As NGOs and investigative journalists have dug deeper and exposed their tricks, big corporations – and the network of organisations they support – have become ever more sophisticated in their deception. They hide behind nice-sounding commitments and put seemingly significant resources towards solutions – but, as this report shows, much of this is smoke and mirrors. The vast majority of their commitments focus on recyclability and recycling, but they fight against proven solutions that would actually deliver these at scale. Many materials – not just plastic – can be recycled (and reused), and the industry could switch to those types of packaging, in combination with deposit systems that would enable consumers to return them. Instead of embracing these solutions, the industry has increased the quantity of cheap flexible and multi-layered plastics (such as wraps and pouches) that are impossible to recycle, and is now trying to push unproven and harmful chemical recycling as a ‘solution’. When chemical recycling inevitably fails, the world will have lost several more decades of potential meaningful action on plastic pollution.

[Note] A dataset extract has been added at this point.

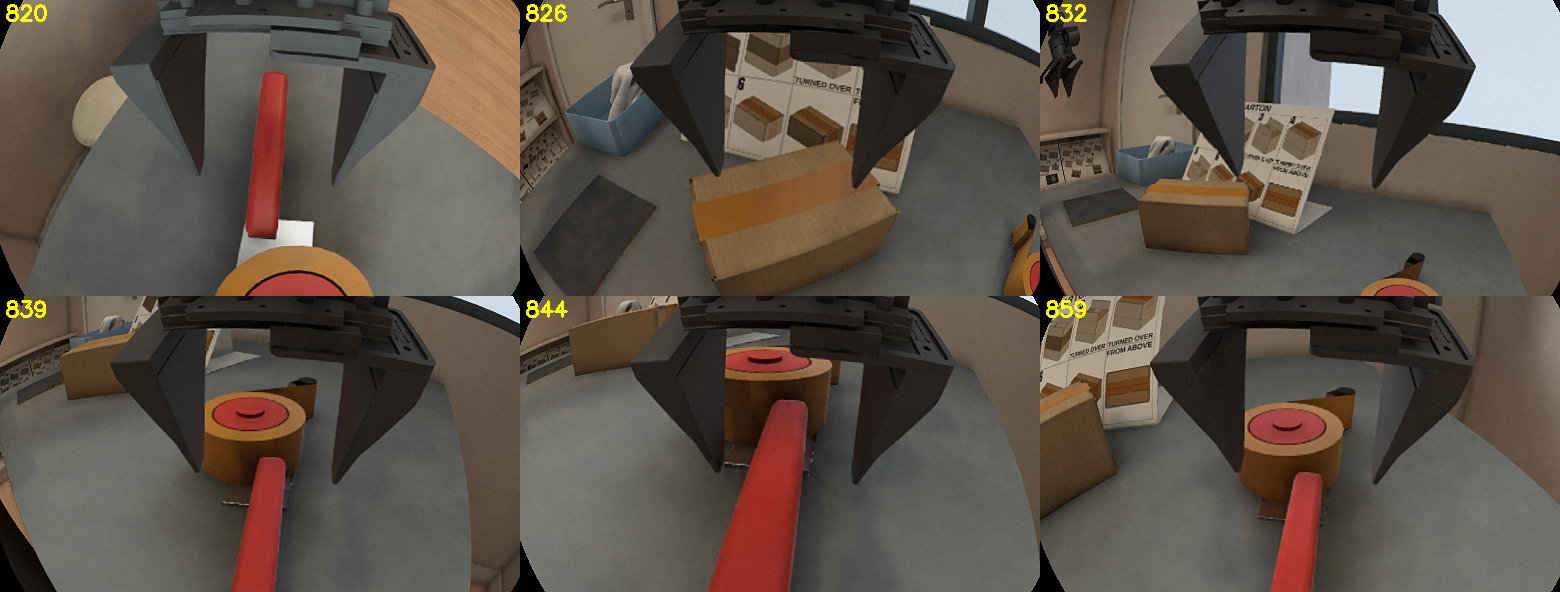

The findings of this report are, without a doubt, just the tip of the iceberg. However, they give an insight into how the industry operates – quickly mobilising to stop any attempt to regulate or restrict the use of plastics, vigorously lobbying against legislation, greenwashing via commitments that focus on end-of-pipe solutions, and shifting responsibility on consumers.

Our plastic-clogged oceans and rivers alone bear witness to the categorical failure of years of voluntary approaches, and show the urgent need to introduce robust legislation and mandatory mechanisms to draw back the tide of plastic pollution. Mandatory collection, in combination with recycled-content targets, is a proven method to reduce plastic pollution and virgin-plastic production and to incentivise product redesign. DRS, in particular, has a track record of achievement – and is a low-hanging-fruit opportunity to help set countries on a path of greater reuse and circularity. Until companies up their game, call for mandatory collection and producer responsibility, and stop delaying and derailing legislation and distracting from their true accountability for the plastics crisis, they are doing no more than talking trash.